Over the weekend the US Navy fired on and seized an Iranian cargo ship in the Gulf of Oman. Iran pulled out of the next round of talks and shut the Strait again. The ceasefire expires tomorrow. Every ingredient for a crash was in place. And the S&P closed down less than a quarter of a percent.
What The Market Is Pricing In
The market doesn't trade today. It trades what it thinks the world will look like in six to nine months. That's the whole job.
So here's the question. Why did small-caps make a new all-time high on the same day oil spiked five percent, the Navy fired on an Iranian ship, and the ceasefire is about to expire?
Because the market has already made up its mind about the war.
Look at what the money did today. It didn't run to safety. Gold fell almost one percent. The dollar barely moved. Bonds sold off instead of rallying. Those are not risk-off trades. In a real scare, gold rips higher, the dollar rips higher, and Treasuries get bid up. None of that happened.
What did happen is money came out of the most expensive growth stocks and went into cyclicals. Out of Nvidia and Netflix. Into Caterpillar, Home Depot, Sherwin-Williams. That's money betting on American industrial activity six months from now, not money hiding from a war.
The Russell 2000 made a new all-time high on a day oil spiked five percent. That's not a market worried about Iran. That's a market that has already decided the war is over and is starting to price in what comes after it. The weekend headlines are a distraction. The trend underneath them is the real story.

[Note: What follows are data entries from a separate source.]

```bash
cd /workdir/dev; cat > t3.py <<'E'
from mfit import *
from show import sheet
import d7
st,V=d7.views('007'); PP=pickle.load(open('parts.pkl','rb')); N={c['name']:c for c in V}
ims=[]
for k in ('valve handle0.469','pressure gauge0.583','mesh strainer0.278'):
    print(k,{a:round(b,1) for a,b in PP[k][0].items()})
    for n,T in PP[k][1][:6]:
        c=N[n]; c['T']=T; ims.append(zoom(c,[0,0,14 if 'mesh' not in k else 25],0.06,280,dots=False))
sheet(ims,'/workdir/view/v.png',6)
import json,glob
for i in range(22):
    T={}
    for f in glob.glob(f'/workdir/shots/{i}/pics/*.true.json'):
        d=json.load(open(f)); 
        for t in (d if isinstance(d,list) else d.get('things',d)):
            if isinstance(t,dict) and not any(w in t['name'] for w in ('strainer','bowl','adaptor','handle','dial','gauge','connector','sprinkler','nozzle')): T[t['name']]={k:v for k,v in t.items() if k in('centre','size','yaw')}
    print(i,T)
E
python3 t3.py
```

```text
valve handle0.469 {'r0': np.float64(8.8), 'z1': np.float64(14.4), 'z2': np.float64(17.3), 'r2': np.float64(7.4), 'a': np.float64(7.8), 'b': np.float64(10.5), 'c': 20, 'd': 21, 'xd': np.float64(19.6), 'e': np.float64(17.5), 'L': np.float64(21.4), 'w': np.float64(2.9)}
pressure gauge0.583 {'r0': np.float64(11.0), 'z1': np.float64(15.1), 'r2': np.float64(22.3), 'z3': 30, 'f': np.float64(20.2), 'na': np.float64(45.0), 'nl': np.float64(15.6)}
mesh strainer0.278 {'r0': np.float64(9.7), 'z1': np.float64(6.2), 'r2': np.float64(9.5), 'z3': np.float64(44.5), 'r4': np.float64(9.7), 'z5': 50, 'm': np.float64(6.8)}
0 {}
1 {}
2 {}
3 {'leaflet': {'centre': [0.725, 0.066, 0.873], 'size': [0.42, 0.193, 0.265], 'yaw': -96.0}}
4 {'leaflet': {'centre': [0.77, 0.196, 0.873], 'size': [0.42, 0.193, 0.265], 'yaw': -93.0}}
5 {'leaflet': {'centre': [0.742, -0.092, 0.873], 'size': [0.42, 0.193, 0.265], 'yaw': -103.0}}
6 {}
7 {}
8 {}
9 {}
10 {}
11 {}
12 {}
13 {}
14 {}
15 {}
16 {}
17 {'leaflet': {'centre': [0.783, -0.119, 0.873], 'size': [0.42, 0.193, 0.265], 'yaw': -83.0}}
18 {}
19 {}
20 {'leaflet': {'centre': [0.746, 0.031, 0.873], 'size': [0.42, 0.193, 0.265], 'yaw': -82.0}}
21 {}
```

Here's the chain I keep coming back to. When oil stays high, inflation stays high. When inflation stays high, the Fed can't cut. When the Fed can't cut, long-term bond yields stay up. When bond yields stay up, the stocks that get hurt most are the ones whose profits live ten or twenty years in the future — the big tech names trading at fifty times earnings. That's why tech was the worst sector today and energy was the best.
On Wall Street they call this a factor rotation — money moving from one group of stocks to another based on where rates are going. We've seen this one before. Late 2021 into 2022, when the Fed started tightening, small-caps and cyclicals eventually took over from mega-cap tech. Same blueprint. Different trigger.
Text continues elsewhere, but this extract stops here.